Step 2: Generate tests before touching anything
Pick the most critical, most fragile-looking module. Feed it to an AI model and ask it to write a test suite that documents current behavior. These tests don't need to be perfect—they need to catch regressions. Run them, fix any that fail on valid behavior, and then commit. Now you have a net.
Step 3: Refactor incrementally with AI as a pair
Don't ask AI to rewrite the whole thing. Identify one well-scoped function or class, describe the desired outcome, and let the model do a first pass. Review the diff yourself. AI tends to over-engineer or introduce subtle behavioral changes—you're the domain expert, it's the typist. Iterate until the tests pass.
Step 4: Automate the mechanical changes
Anything repetitive—renaming conventions, updating import paths after a restructure, migrating a config format—can be scripted with AI help. Describe the pattern, have AI write a script, test it on a single file, then run it across the repo.
Tools Worth Using for Legacy Code Work
Not all AI coding tools are equally useful for legacy work. The key factor is how much context they can hold at once.
- Cursor with codebase indexing is the most practical for day-to-day refactoring. It can reference the full repo when answering questions about a specific function.
- Claude with extended context is useful for deep analysis tasks—paste an entire module, ask for a modernization plan, get back structured reasoning.
- Aider (terminal-based) works well for engineers who prefer command-line flows and want AI to commit changes directly. Strong for targeted rewrites.
- GitHub Copilot is better for greenfield than legacy, but its inline suggestions are still useful during manual refactoring sessions.
Modernize Legacy Code with AI: A Realistic Timeline
What does a real modernization project look like with AI in the loop?

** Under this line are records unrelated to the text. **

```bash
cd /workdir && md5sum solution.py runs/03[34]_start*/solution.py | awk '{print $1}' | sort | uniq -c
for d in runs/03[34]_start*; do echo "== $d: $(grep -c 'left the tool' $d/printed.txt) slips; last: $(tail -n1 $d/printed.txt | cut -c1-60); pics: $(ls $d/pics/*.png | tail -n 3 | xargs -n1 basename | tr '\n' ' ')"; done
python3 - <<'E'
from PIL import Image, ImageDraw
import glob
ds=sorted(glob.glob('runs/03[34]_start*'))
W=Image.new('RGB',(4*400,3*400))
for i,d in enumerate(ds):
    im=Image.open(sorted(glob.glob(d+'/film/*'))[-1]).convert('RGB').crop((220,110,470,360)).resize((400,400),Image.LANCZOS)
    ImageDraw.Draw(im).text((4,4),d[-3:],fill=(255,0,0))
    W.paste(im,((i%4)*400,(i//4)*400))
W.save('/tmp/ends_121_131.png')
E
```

A mid-size Rails 4 app being upgraded to Rails 7—with roughly 80k lines of code and minimal test coverage—might have taken a small team six months without AI assistance. With AI tools handling test generation, automated deprecation fixes, and explaining obscure ActiveRecord patterns, experienced teams are reporting that same scope of work compresses to eight to twelve weeks.
The compression isn't magic. It comes from specific places:
- Documentation and comprehension time cut by 60–70%
- Boilerplate test writing automated almost entirely
- Mechanical API migrations handled in hours rather than days
- Fewer context-switching costs because the AI holds the context for you
The work that still takes human time: architectural decisions, business logic you don't fully understand, data migration edge cases, and final QA. AI doesn't replace judgment—it removes the tedious work that was blocking you from using your judgment.
What AI Can't Do (Don't Learn This the Hard Way)
AI is confident when it's wrong. This is especially dangerous with legacy code, where the model has no way to know about company-specific quirks baked into a function in 2009.
Watch out for these failure modes:
- Behavioral drift in refactors. A rewritten function that looks cleaner may handle edge cases differently. Your tests need to catch this—which is why you write them first.
- Over-modernizing. AI will suggest design patterns that are technically correct but unnecessary. Resist the urge to accept every suggestion. The goal is a working upgrade, not a showcase.
- Hallucinated APIs. When asked to migrate to a new framework version, models sometimes reference methods that don't exist in that version. Always verify against official documentation.
The engineers getting the most value from AI on legacy work are the ones who treat the model as a fast but fallible collaborator—they verify its output, don't outsource their judgment, and use it to move faster on the work they understand.